36 thoughts on “Punishing animal abusers: Inequality between dogs and cats”

  1. It’s NOT that more people have pet cats than ever before. It’s that cat-hoarders have more pet cats than ever before. Why do you think the reports of mummified cats found layers deep in cat-hoarders’ “rescues” are reported almost daily now? (The homes then demolished because it’s the only way to get rid of the toxic environment, and all their cats usually end-up destroyed.)

    30 or more vermin cats to a single house is not uncommon — BECAUSE NOBODY ELSE WANTS THEM ANYMORE.

    Having more than 1 or 2 cats now flags you as a potential cat-hoarder with serious mental issues.

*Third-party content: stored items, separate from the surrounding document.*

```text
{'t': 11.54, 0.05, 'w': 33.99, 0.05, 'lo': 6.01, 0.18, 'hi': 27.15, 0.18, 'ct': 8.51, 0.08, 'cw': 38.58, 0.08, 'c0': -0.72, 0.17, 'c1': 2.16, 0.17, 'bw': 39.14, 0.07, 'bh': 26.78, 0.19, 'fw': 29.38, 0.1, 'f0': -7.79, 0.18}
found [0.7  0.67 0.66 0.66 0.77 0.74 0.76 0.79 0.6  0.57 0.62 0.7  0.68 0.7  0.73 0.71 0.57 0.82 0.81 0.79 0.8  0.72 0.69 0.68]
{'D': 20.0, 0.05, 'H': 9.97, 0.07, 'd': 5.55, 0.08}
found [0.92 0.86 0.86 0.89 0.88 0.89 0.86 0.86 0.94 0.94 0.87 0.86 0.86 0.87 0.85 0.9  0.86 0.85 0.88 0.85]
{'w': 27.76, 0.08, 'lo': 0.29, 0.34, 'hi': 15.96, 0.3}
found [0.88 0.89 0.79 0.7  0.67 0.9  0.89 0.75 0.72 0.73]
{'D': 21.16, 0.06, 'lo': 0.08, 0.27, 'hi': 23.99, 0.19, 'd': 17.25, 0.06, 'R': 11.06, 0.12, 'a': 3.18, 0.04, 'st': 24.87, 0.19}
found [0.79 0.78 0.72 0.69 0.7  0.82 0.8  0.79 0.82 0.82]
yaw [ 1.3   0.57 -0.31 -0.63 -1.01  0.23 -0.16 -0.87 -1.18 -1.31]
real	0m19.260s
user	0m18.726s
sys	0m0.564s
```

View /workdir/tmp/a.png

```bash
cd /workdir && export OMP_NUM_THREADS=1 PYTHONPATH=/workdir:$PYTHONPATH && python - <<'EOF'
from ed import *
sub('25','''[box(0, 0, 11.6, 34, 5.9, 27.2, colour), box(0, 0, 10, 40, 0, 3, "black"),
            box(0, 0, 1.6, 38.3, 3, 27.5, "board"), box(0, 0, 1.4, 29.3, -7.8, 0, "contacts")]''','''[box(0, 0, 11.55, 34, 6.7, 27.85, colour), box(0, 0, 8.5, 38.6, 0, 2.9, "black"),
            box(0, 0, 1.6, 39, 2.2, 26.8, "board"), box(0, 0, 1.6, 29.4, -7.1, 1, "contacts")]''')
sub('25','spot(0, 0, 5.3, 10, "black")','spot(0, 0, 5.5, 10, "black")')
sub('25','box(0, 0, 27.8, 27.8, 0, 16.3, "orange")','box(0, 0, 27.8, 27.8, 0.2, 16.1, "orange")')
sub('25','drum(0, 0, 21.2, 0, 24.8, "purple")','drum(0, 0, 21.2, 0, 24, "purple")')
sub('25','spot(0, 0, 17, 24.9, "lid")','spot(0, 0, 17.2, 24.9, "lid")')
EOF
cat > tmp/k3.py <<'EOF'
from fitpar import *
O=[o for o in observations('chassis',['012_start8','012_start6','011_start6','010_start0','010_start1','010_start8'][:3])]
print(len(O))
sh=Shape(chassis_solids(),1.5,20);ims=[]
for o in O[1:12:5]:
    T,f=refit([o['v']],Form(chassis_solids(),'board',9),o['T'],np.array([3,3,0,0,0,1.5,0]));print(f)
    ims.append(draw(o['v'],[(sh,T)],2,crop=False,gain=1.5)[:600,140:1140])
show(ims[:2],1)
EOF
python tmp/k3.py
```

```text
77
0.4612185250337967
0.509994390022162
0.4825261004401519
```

  2. You are WRONG Woody, cats are not considered as nothing more than garbage vermin by the vast majority of people on earth, just the opposite in fact as more people have pet cats than ever before.
    Get your facts right and hear this, just because YOU hate cats you can’t make everyone else hate them too.
    You’ve tried and failed so now buzz off…………….

  3. You are right Ruth, all cats are equally as beautiful and deserving of a loving home. Breeders should stop breeding and selling cats while so many ‘ordinary’ cats are being killed in Shelters for lack of homes.

  4. Woody I wish someone would shoot and bury YOU, you are so predictable that it’s getting very boring…yawnnnnnn……change your record do!

  5. And people, who should know better, are the biggest killers of all the species on this earth!